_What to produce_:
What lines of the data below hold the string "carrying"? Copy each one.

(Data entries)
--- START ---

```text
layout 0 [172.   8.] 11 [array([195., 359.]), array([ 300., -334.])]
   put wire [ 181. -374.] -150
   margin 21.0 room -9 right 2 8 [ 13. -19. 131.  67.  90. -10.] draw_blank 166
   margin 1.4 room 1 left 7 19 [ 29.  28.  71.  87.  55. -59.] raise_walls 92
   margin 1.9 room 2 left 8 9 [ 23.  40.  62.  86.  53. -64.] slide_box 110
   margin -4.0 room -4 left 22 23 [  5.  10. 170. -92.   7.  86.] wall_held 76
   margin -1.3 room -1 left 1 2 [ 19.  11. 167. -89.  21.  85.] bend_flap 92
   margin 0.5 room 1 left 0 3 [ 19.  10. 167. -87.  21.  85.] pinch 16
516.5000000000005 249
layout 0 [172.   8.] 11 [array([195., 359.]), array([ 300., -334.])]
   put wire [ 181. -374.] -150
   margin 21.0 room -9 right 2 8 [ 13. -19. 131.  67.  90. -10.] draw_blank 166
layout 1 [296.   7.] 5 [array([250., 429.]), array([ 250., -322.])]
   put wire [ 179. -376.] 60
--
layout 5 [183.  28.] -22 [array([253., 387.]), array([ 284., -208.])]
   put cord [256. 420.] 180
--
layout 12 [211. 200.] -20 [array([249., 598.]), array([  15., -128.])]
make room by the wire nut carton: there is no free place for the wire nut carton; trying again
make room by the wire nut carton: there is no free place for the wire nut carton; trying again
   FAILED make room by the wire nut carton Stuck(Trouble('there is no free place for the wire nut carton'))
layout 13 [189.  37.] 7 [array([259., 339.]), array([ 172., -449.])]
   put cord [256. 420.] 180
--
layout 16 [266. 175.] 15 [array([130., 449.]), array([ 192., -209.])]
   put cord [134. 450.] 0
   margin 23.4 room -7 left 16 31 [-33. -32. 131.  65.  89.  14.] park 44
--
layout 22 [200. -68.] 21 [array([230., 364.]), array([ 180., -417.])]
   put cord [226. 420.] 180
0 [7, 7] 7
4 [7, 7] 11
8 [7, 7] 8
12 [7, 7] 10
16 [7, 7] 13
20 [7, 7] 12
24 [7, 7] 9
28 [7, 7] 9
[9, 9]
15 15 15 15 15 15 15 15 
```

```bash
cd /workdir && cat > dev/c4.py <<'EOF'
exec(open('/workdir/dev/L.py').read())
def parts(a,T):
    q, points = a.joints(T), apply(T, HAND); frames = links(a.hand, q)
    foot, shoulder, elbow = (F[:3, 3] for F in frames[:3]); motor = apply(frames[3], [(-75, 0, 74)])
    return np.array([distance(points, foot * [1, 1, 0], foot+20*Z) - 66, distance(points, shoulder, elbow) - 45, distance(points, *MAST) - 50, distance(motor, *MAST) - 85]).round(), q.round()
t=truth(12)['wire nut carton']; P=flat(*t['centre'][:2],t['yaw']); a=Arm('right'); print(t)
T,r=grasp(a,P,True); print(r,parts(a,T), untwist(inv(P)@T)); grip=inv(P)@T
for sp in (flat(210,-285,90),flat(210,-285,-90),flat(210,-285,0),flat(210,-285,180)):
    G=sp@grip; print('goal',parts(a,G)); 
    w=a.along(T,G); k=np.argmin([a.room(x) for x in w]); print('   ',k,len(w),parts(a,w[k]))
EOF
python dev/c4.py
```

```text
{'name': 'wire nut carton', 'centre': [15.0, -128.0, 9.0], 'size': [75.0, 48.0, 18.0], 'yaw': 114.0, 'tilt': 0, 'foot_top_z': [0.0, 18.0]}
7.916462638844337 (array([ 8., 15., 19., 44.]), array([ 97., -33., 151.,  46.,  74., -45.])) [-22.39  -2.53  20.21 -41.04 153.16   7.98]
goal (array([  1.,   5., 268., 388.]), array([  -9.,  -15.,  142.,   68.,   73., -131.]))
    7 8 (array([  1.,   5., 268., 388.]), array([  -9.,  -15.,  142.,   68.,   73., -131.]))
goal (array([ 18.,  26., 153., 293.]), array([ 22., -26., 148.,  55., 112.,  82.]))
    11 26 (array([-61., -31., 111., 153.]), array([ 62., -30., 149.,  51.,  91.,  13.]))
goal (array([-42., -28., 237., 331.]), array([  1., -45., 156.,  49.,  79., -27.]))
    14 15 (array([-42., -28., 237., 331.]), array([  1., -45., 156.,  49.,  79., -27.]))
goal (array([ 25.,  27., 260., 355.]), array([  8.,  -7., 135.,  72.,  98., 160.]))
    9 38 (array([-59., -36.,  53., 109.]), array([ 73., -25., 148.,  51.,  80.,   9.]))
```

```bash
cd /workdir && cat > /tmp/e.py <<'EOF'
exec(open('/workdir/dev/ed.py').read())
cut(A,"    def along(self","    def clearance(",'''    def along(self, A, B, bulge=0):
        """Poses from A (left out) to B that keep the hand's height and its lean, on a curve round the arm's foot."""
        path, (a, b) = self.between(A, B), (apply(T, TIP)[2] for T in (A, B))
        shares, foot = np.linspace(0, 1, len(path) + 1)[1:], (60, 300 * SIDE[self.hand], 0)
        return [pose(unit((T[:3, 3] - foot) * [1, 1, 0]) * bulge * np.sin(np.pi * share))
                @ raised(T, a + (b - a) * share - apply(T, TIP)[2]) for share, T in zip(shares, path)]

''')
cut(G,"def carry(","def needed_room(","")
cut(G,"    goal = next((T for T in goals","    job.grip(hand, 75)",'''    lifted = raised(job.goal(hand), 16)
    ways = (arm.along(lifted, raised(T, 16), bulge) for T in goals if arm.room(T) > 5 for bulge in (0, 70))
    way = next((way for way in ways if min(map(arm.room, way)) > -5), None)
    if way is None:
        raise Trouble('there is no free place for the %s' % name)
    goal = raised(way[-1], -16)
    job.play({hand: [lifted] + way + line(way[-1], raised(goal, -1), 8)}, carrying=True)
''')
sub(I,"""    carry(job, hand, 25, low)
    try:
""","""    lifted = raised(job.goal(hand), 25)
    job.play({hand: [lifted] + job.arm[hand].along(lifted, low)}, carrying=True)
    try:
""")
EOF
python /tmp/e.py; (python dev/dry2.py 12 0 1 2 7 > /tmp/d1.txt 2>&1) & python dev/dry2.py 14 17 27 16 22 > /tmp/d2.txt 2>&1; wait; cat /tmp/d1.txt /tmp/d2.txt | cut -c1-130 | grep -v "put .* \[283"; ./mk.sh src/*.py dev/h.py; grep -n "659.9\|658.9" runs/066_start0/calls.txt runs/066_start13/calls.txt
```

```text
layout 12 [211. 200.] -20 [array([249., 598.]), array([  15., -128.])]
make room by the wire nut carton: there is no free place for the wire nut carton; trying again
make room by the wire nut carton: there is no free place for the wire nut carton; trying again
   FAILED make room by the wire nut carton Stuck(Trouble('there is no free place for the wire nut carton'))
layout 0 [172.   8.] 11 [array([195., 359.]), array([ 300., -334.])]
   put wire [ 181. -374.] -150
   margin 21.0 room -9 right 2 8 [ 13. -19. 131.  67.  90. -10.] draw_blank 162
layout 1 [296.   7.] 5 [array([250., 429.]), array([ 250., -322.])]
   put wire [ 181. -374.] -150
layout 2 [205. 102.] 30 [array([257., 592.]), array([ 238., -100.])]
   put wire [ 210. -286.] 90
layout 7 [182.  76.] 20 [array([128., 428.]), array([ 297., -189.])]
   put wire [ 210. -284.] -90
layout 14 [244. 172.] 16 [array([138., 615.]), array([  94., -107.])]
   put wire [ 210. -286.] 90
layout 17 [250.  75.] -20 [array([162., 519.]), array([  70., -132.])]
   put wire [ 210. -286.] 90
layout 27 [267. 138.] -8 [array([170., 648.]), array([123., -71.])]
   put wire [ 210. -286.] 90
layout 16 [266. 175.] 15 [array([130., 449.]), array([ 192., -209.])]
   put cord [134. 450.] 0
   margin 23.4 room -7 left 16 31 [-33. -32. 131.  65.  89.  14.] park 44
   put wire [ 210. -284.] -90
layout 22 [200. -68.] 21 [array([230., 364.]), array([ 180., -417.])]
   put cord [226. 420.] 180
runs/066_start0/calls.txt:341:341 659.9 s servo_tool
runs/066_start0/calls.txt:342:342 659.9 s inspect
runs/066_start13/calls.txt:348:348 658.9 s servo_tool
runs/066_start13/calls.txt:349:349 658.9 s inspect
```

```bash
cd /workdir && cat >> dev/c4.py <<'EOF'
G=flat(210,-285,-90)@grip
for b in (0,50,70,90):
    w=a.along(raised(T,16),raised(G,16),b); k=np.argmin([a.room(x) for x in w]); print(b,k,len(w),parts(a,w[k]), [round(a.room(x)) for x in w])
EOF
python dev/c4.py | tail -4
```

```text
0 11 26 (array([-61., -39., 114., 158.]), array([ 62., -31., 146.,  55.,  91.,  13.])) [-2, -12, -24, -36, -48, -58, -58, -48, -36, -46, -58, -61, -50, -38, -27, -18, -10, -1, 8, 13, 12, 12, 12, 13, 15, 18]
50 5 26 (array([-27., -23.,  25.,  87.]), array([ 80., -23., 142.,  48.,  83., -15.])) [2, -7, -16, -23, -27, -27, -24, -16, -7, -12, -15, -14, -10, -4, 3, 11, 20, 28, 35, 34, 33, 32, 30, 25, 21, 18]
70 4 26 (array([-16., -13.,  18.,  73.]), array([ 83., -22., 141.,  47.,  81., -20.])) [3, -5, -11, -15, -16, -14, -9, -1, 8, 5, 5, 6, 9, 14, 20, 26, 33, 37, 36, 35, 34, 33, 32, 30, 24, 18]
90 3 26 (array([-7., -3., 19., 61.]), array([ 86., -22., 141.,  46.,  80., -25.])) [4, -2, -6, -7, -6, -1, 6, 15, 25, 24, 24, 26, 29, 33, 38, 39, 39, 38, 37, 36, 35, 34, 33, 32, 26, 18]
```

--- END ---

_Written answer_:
    job.play({hand: [lifted] + way + line(way[-1], raised(goal, -1), 8)}, carrying=True)
    job.play({hand: [lifted] + job.arm[hand].along(lifted, low)}, carrying=True)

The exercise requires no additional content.